Question 5. A transmitter consists of an LC circuit with an inductance of \( 1 \,\mu H \) and capacitance of \( 1 \,\mu F \). What is the wavelength of the electromagnetic waves it emits?
Answer: Given data:
Inductance \( L = 1 \, \mu H = 1 \times 10^{-6} \, H \)
Capacitance \( C = 1 \, \mu F = 1 \times 10^{-6} \, F \)
First, we need to calculate the resonant frequency \( f \) of the LC circuit. The angular resonant frequency \( \omega \) is given by:
\( \omega = \frac{1}{\sqrt{LC}} \)
\( \omega = \frac{1}{\sqrt{(1 \times 10^{-6} \, H) \times (1 \times 10^{-6} \, F)}} \)
\( \omega = \frac{1}{\sqrt{1 \times 10^{-12}}} \)
\( \omega = \frac{1}{1 \times 10^{-6}} = 1 \times 10^6 \, rad/s \)

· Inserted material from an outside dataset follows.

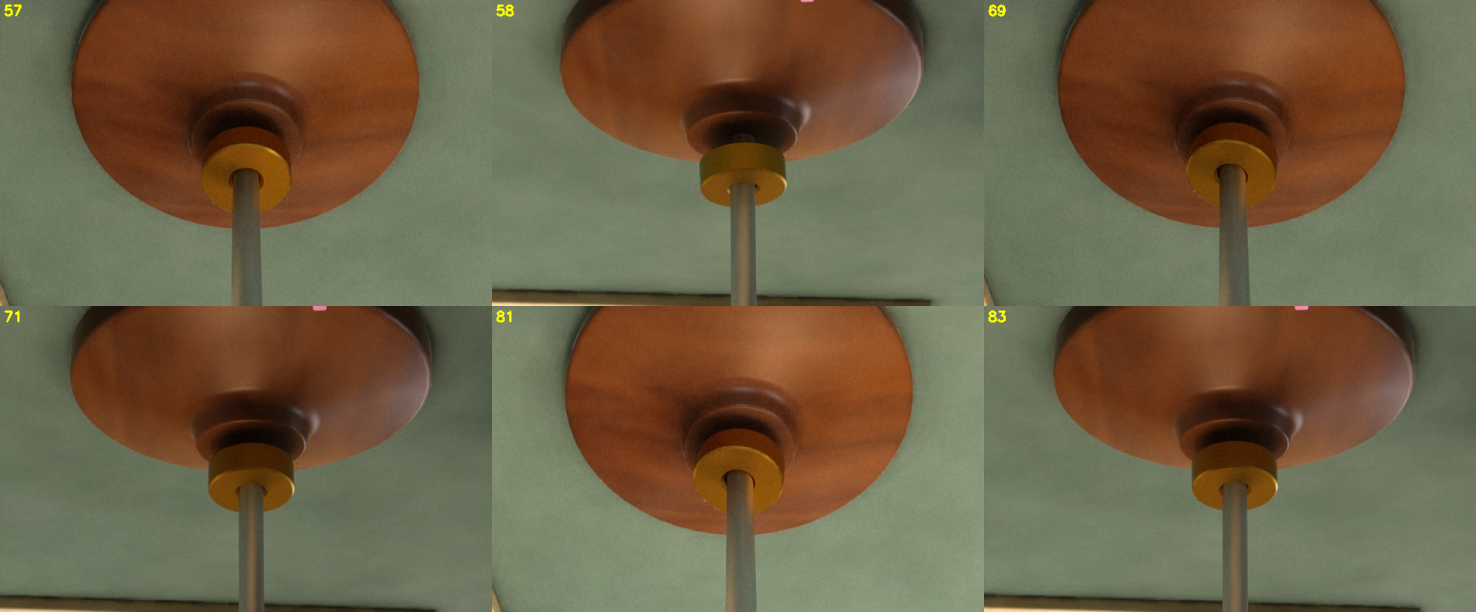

Now, we convert the angular frequency \( \omega \) to linear frequency \( f \):
\( f = \frac{\omega}{2\pi} \)
\( f = \frac{1 \times 10^6}{2 \times 3.14159} \, Hz \)
\( f \approx 0.159 \times 10^6 \, Hz = 159 \, kHz \)
Finally, we calculate the wavelength \( \lambda \) of the electromagnetic waves using the speed of light \( c \) (\( 3 \times 10^8 \, m/s \)):
\( \lambda = \frac{c}{f} \)
\( \lambda = \frac{3 \times 10^8 \, m/s}{0.159 \times 10^6 \, Hz} \)
\( \lambda \approx 1886.79 \, m \)
The wavelength of the electromagnetic waves emitted by the LC circuit is approximately \( 1887 \, m \). Such a long wavelength corresponds to radio waves, which are used in broadcasting.
In simple words: An LC circuit with 1 microhenry inductance and 1 microfarad capacitance will produce electromagnetic waves with a wavelength of about 1887 meters. This wavelength comes from how fast the circuit naturally "rings" or oscillates.
🎯 Exam Tip: Remember the formulas for resonant angular frequency \( \omega = \frac{1}{\sqrt{LC}} \) and its conversion to linear frequency \( f = \frac{\omega}{2\pi} \). Use the speed of light \( c = 3 \times 10^8 \, m/s \) to find the wavelength \( \lambda = \frac{c}{f} \).